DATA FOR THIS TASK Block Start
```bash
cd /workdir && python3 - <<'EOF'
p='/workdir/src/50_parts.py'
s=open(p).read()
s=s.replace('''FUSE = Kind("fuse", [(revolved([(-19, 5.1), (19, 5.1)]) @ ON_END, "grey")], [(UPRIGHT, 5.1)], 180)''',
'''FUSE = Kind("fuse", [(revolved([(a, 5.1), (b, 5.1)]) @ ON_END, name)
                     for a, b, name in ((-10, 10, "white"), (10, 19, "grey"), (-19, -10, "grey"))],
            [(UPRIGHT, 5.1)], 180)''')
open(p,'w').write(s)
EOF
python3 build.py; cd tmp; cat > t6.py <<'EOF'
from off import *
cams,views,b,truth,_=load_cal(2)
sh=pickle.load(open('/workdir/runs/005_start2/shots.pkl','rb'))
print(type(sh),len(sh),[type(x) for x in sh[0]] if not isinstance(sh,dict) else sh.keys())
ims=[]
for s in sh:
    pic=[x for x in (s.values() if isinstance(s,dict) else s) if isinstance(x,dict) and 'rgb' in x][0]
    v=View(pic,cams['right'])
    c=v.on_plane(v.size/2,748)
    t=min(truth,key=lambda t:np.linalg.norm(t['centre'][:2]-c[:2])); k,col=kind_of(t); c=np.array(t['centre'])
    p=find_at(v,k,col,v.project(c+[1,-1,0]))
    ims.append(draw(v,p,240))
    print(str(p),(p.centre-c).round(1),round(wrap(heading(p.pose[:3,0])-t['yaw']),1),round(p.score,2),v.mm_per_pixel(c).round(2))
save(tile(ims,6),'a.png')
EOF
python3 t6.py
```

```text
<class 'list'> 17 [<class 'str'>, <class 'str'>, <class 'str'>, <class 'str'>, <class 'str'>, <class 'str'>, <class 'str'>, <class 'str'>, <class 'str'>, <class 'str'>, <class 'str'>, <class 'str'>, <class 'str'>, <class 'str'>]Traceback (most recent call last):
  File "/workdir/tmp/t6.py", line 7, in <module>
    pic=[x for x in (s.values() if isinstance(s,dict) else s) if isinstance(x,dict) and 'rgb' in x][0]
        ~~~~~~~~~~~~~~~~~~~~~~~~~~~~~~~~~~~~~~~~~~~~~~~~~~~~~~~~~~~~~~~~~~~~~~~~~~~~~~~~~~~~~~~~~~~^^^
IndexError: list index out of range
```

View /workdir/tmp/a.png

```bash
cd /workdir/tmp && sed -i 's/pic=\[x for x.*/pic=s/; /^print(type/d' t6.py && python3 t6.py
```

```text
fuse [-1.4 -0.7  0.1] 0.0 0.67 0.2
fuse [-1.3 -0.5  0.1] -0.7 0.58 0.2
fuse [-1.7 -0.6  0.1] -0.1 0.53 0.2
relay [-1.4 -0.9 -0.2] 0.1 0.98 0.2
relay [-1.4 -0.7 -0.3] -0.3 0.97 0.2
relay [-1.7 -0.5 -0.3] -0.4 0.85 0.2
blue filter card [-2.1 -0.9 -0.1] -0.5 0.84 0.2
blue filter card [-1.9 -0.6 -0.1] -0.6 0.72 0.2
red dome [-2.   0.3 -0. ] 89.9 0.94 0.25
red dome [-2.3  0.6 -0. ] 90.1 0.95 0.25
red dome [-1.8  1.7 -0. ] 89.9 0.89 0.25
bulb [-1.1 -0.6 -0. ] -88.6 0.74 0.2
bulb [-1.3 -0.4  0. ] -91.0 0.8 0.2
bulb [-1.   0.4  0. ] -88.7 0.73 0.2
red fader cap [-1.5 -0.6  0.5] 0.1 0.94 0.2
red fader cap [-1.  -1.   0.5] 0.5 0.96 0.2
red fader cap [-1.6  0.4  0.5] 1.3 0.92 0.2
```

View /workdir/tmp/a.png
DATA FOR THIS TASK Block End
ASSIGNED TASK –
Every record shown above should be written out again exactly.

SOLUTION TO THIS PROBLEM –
```bash
cd /workdir && python3 - <<'EOF'
p='/workdir/src/50_parts.py'
s=open(p).read()
s=s.replace('''FUSE = Kind("fuse", [(revolved([(-19, 5.1), (19, 5.1)]) @ ON_END, "grey")], [(UPRIGHT, 5.1)], 180)''',
'''FUSE = Kind("fuse", [(revolved([(a, 5.1), (b, 5.1)]) @ ON_END, name)
                     for a, b, name in ((-10, 10, "white"), (10, 19, "grey"), (-19, -10, "grey"))],
            [(UPRIGHT, 5.1)], 180)''')
open(p,'w').write(s)
EOF
python3 build.py; cd tmp; cat > t6.py <<'EOF'
from off import *
cams,views,b,truth,_=load_cal(2)
sh=pickle.load(open('/workdir/runs/005_start2/shots.pkl','rb'))
print(type(sh),len(sh),[type(x) for x in sh[0]] if not isinstance(sh,dict) else sh.keys())
ims=[]
for s in sh:
    pic=[x for x in (s.values() if isinstance(s,dict) else s) if isinstance(x,dict) and 'rgb' in x][0]
    v=View(pic,cams['right'])
    c=v.on_plane(v.size/2,748)
    t=min(truth,key=lambda t:np.linalg.norm(t['centre'][:2]-c[:2])); k,col=kind_of(t); c=np.array(t['centre'])
    p=find_at(v,k,col,v.project(c+[1,-1,0]))
    ims.append(draw(v,p,240))
    print(str(p),(p.centre-c).round(1),round(wrap(heading(p.pose[:3,0])-t['yaw']),1),round(p.score,2),v.mm_per_pixel(c).round(2))
save(tile(ims,6),'a.png')
EOF
python3 t6.py
```

```text
<class 'list'> 17 [<class 'str'>, <class 'str'>, <class 'str'>, <class 'str'>, <class 'str'>, <class 'str'>, <class 'str'>, <class 'str'>, <class 'str'>, <class 'str'>, <class 'str'>, <class 'str'>, <class 'str'>, <class 'str'>]Traceback (most recent call last):
  File "/workdir/tmp/t6.py", line 7, in <module>
    pic=[x for x in (s.values() if isinstance(s,dict) else s) if isinstance(x,dict) and 'rgb' in x][0]
        ~~~~~~~~~~~~~~~~~~~~~~~~~~~~~~~~~~~~~~~~~~~~~~~~~~~~~~~~~~~~~~~~~~~~~~~~~~~~~~~~~~~~~~~~~~~^^^
IndexError: list index out of range
```

View /workdir/tmp/a.png

```bash
cd /workdir/tmp && sed -i 's/pic=\[x for x.*/pic=s/; /^print(type/d' t6.py && python3 t6.py
```

```text
fuse [-1.4 -0.7  0.1] 0.0 0.67 0.2
fuse [-1.3 -0.5  0.1] -0.7 0.58 0.2
fuse [-1.7 -0.6  0.1] -0.1 0.53 0.2
relay [-1.4 -0.9 -0.2] 0.1 0.98 0.2
relay [-1.4 -0.7 -0.3] -0.3 0.97 0.2
relay [-1.7 -0.5 -0.3] -0.4 0.85 0.2
blue filter card [-2.1 -0.9 -0.1] -0.5 0.84 0.2
blue filter card [-1.9 -0.6 -0.1] -0.6 0.72 0.2
red dome [-2.   0.3 -0. ] 89.9 0.94 0.25
red dome [-2.3  0.6 -0. ] 90.1 0.95 0.25
red dome [-1.8  1.7 -0. ] 89.9 0.89 0.25
bulb [-1.1 -0.6 -0. ] -88.6 0.74 0.2
bulb [-1.3 -0.4  0. ] -91.0 0.8 0.2
bulb [-1.   0.4  0. ] -88.7 0.73 0.2
red fader cap [-1.5 -0.6  0.5] 0.1 0.94 0.2
red fader cap [-1.  -1.   0.5] 0.5 0.96 0.2
red fader cap [-1.6  0.4  0.5] 1.3 0.92 0.2
```

View /workdir/tmp/a.png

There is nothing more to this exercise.